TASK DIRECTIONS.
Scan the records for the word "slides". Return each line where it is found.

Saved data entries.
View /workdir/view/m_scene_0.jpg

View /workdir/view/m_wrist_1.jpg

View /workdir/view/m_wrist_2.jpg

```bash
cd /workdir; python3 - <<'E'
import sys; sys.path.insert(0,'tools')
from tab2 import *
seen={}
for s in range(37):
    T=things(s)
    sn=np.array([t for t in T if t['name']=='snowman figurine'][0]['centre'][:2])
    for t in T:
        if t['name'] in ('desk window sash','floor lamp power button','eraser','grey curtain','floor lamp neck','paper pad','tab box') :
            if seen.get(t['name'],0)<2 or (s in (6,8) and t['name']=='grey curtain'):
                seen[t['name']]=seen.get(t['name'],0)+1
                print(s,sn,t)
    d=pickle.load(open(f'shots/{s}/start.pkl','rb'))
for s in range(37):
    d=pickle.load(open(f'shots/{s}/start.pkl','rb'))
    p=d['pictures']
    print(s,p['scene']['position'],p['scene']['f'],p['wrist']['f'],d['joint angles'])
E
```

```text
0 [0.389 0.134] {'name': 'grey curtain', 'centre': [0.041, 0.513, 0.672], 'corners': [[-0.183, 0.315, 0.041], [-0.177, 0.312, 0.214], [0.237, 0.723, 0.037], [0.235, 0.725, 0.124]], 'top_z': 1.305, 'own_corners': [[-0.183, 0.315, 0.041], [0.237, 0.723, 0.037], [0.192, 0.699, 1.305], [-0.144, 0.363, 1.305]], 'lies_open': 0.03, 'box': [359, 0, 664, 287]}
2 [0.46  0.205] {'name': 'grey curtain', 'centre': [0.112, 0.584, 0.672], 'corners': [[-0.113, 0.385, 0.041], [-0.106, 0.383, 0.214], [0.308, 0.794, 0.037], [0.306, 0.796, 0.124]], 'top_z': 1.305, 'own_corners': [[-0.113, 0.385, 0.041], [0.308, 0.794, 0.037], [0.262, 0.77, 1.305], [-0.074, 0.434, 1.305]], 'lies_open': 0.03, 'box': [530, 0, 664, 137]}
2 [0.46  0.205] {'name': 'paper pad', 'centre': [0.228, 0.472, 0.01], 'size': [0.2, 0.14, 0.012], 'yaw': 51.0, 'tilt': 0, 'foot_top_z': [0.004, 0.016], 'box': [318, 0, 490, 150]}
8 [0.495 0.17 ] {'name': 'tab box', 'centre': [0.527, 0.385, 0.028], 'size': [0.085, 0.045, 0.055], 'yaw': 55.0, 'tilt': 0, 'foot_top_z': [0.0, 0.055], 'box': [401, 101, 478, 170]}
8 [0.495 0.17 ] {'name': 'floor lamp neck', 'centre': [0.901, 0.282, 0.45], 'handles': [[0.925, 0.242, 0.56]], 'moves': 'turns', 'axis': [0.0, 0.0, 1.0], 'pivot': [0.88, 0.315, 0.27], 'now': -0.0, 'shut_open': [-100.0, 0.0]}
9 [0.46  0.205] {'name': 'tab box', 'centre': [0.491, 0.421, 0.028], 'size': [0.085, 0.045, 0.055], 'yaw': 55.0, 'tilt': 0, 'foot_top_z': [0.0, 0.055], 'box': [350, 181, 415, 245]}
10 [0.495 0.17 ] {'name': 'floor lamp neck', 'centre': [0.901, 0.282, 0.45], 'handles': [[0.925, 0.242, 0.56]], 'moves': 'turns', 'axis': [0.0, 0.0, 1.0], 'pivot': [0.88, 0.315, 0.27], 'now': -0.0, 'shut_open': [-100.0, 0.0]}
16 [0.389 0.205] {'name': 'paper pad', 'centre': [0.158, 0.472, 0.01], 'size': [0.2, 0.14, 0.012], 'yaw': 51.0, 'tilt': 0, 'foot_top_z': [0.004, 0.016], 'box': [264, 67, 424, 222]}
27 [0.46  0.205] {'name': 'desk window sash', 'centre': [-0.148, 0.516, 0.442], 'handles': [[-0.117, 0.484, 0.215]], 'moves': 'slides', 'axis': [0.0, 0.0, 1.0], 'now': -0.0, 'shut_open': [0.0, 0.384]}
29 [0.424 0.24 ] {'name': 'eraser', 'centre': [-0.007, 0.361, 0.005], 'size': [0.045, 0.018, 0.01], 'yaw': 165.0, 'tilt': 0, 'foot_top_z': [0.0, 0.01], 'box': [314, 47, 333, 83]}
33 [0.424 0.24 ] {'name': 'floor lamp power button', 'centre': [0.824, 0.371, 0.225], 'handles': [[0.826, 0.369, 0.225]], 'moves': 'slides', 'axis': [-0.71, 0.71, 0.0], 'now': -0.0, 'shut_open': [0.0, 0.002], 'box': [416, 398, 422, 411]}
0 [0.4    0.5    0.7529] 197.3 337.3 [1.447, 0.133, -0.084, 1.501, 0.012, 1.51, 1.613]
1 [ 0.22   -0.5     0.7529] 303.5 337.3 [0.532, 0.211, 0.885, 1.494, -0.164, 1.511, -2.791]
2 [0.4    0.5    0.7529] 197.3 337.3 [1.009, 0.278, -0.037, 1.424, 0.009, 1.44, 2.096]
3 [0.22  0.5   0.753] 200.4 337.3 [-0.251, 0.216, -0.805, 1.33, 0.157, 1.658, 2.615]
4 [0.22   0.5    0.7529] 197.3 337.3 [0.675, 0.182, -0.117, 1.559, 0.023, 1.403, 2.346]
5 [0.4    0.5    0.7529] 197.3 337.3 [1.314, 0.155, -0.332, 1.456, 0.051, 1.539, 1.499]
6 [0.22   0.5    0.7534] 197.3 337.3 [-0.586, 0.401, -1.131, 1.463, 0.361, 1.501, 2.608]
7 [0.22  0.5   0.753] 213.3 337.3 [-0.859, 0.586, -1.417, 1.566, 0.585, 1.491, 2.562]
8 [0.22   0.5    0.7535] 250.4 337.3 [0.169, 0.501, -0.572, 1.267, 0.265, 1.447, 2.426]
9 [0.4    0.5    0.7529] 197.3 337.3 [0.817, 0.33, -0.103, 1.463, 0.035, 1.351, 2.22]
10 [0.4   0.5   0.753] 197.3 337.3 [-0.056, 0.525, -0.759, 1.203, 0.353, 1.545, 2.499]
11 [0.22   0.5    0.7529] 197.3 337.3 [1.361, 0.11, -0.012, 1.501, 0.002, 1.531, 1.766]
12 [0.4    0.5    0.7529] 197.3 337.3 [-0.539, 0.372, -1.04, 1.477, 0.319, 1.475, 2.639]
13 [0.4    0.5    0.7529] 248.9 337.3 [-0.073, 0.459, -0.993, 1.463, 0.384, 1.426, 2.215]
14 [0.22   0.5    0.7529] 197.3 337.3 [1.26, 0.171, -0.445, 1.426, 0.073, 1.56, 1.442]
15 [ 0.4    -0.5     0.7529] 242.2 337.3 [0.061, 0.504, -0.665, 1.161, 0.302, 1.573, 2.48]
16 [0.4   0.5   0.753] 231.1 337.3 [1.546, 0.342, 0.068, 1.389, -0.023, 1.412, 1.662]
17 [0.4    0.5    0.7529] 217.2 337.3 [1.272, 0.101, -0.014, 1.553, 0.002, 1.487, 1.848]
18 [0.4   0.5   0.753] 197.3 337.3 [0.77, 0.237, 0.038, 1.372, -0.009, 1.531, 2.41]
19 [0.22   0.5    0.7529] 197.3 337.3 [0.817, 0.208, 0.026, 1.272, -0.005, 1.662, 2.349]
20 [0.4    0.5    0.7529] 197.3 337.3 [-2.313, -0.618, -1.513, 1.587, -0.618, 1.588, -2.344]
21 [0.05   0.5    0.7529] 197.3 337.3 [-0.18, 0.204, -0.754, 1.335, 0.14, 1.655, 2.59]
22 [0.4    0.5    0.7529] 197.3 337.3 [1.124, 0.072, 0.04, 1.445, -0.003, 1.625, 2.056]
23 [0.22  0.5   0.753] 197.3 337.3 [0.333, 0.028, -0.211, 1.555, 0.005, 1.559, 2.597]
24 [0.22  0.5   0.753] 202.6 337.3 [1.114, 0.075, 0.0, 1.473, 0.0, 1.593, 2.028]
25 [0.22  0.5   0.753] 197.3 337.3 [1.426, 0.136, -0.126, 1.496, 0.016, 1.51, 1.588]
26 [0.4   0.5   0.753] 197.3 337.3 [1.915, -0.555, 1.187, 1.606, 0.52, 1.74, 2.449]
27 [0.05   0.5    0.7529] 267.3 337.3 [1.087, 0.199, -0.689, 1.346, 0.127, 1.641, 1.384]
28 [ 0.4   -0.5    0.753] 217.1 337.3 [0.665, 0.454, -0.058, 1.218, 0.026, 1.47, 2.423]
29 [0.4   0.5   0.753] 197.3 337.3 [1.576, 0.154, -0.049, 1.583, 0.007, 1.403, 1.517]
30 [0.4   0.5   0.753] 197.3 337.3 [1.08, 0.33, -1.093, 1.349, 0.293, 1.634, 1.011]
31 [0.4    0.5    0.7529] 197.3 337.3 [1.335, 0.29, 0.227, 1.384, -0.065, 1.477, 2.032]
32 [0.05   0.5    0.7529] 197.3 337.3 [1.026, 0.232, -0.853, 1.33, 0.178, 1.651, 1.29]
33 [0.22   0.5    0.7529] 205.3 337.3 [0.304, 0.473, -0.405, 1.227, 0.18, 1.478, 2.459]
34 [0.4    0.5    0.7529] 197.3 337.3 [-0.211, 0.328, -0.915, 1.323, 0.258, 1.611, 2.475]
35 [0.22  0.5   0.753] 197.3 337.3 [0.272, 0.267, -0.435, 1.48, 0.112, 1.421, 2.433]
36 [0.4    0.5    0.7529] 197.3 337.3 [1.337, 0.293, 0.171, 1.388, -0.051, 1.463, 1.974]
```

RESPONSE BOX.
27 [0.46  0.205] {'name': 'desk window sash', 'centre': [-0.148, 0.516, 0.442], 'handles': [[-0.117, 0.484, 0.215]], 'moves': 'slides', 'axis': [0.0, 0.0, 1.0], 'now': -0.0, 'shut_open': [0.0, 0.384]}
33 [0.424 0.24 ] {'name': 'floor lamp power button', 'centre': [0.824, 0.371, 0.225], 'handles': [[0.826, 0.369, 0.225]], 'moves': 'slides', 'axis': [-0.71, 0.71, 0.0], 'now': -0.0, 'shut_open': [0.0, 0.002], 'box': [416, 398, 422, 411]}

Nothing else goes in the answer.